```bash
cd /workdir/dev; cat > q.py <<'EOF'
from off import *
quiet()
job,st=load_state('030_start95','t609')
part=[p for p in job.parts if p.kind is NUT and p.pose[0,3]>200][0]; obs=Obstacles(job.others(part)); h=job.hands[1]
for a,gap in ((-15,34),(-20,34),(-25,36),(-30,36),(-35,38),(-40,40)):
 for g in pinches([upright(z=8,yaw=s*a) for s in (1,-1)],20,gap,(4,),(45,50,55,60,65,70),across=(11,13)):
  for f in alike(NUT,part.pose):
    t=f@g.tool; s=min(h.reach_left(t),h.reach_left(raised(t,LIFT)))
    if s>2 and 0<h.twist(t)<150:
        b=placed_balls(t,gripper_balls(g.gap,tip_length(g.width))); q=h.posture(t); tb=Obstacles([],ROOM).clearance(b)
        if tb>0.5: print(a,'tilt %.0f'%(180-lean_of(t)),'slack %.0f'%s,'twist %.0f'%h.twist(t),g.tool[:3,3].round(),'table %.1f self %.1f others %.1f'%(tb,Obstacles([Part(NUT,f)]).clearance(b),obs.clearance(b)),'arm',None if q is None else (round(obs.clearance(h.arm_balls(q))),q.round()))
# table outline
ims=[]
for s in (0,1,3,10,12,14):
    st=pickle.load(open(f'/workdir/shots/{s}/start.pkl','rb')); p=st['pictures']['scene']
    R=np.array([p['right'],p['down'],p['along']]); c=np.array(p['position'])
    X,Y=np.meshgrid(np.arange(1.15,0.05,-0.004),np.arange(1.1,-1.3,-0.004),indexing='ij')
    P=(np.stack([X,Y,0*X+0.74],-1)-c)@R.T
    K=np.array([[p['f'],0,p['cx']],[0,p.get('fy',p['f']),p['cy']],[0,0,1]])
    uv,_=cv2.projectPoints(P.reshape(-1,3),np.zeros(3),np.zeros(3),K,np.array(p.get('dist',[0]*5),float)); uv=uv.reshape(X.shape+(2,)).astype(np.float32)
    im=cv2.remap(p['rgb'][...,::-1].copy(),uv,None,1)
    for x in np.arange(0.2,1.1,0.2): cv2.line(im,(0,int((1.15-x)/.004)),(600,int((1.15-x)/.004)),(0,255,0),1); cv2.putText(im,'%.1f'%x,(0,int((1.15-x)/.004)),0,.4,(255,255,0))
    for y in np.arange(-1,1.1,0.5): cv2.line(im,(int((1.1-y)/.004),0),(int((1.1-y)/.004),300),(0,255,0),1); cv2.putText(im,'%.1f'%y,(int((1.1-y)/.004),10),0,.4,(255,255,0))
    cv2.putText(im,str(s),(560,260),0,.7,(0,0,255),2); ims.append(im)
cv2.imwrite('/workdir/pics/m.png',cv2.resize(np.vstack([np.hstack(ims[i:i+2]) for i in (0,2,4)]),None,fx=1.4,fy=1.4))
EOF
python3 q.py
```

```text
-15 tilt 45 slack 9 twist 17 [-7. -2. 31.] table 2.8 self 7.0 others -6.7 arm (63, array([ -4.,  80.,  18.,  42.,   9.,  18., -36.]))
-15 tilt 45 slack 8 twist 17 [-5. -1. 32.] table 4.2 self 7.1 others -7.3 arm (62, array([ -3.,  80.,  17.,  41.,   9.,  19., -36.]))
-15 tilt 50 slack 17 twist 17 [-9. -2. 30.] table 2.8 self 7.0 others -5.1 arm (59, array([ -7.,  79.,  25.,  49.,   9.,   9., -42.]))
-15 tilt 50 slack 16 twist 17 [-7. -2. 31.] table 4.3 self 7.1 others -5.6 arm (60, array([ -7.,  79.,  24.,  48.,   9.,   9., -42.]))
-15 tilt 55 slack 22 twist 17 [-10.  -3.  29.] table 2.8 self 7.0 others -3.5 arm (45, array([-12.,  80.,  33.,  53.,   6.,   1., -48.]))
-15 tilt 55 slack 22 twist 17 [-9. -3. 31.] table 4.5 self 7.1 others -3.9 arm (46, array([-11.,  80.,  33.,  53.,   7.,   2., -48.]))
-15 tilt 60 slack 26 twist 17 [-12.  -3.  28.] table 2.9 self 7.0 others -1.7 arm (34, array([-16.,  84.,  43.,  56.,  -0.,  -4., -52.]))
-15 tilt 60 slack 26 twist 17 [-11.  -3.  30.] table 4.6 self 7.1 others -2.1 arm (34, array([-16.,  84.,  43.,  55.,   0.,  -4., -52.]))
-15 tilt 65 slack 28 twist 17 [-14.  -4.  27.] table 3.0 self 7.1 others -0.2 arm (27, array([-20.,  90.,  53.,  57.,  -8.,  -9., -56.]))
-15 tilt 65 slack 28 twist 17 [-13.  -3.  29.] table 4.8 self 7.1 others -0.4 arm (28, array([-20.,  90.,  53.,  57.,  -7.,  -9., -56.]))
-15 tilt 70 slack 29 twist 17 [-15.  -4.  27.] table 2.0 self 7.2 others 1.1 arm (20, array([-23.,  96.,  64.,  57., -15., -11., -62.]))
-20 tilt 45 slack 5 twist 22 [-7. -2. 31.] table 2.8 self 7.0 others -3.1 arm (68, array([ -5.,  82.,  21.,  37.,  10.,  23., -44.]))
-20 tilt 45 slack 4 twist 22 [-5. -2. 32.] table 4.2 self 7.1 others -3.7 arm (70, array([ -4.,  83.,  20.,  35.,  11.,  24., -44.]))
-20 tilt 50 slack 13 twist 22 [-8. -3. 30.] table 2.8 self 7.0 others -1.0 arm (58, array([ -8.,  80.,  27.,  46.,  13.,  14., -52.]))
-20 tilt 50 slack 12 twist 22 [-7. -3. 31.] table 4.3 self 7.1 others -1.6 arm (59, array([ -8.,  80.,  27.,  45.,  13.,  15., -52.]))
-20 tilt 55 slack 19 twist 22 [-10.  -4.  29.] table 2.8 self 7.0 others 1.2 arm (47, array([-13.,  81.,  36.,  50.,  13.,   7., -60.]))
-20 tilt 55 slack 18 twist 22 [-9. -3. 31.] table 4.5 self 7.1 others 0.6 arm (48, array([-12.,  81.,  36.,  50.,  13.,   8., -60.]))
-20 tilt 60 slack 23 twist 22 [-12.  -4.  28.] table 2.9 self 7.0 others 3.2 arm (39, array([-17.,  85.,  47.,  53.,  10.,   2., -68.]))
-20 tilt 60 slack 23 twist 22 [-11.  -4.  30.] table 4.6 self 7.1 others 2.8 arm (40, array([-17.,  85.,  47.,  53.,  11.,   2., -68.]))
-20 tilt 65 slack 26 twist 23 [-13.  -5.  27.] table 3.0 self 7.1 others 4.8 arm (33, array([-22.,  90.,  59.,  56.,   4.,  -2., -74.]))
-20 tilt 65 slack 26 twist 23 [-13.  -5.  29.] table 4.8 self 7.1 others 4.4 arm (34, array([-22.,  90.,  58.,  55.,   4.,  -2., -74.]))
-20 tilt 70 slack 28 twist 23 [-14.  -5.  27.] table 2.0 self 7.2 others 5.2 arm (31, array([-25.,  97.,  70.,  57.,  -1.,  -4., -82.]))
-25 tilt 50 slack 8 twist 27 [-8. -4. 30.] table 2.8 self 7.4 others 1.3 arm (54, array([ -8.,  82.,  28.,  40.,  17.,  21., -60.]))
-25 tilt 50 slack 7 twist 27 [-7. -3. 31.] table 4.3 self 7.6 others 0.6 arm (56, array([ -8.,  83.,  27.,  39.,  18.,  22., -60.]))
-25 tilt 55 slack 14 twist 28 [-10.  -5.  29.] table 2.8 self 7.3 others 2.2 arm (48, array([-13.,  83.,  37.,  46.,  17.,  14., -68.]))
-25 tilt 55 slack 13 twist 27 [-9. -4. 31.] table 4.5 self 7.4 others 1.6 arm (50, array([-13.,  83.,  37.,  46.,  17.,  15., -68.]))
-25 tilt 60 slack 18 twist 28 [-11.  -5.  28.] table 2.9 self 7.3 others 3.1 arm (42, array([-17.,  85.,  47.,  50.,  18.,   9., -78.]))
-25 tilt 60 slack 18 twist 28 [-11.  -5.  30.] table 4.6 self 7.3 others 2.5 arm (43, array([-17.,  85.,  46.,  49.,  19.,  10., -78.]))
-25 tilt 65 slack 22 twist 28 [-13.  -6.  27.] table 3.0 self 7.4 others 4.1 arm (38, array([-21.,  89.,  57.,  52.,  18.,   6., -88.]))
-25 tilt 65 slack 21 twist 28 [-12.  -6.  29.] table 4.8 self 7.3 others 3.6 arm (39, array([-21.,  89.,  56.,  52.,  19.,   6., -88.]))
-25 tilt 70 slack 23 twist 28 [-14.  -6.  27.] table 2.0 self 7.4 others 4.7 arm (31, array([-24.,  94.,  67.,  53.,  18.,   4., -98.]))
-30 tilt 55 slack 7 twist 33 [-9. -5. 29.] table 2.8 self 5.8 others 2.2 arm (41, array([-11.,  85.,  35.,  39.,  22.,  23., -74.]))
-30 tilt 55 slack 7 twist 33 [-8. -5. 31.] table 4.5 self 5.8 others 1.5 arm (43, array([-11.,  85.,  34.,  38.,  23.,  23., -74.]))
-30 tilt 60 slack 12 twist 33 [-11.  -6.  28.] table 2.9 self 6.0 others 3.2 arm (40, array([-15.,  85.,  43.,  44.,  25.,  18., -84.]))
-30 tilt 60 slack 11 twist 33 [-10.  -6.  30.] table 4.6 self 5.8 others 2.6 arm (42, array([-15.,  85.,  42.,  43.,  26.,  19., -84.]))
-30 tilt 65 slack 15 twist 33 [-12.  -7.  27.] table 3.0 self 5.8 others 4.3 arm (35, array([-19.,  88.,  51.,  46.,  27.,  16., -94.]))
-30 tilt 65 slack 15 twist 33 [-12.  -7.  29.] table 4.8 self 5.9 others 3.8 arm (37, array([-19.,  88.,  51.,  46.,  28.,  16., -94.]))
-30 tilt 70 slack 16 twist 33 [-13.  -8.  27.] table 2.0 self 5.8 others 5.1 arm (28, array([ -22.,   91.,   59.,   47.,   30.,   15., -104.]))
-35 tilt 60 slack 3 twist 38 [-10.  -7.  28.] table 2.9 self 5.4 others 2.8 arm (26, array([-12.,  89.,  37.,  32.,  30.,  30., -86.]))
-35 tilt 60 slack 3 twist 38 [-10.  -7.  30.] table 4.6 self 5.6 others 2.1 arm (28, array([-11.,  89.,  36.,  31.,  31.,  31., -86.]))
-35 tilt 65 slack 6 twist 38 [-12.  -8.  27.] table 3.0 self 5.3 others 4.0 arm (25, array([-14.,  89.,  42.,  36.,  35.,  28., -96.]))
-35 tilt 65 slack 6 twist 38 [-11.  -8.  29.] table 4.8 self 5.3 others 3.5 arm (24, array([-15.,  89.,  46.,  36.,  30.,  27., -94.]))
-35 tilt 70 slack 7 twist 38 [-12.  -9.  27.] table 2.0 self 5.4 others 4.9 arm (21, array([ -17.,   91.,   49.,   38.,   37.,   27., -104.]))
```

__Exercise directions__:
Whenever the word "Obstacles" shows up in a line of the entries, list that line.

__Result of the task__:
part=[p for p in job.parts if p.kind is NUT and p.pose[0,3]>200][0]; obs=Obstacles(job.others(part)); h=job.hands[1]
        b=placed_balls(t,gripper_balls(g.gap,tip_length(g.width))); q=h.posture(t); tb=Obstacles([],ROOM).clearance(b)
        if tb>0.5: print(a,'tilt %.0f'%(180-lean_of(t)),'slack %.0f'%s,'twist %.0f'%h.twist(t),g.tool[:3,3].round(),'table %.1f self %.1f others %.1f'%(tb,Obstacles([Part(NUT,f)]).clearance(b),obs.clearance(b)),'arm',None if q is None else (round(obs.clearance(h.arm_balls(q))),q.round()))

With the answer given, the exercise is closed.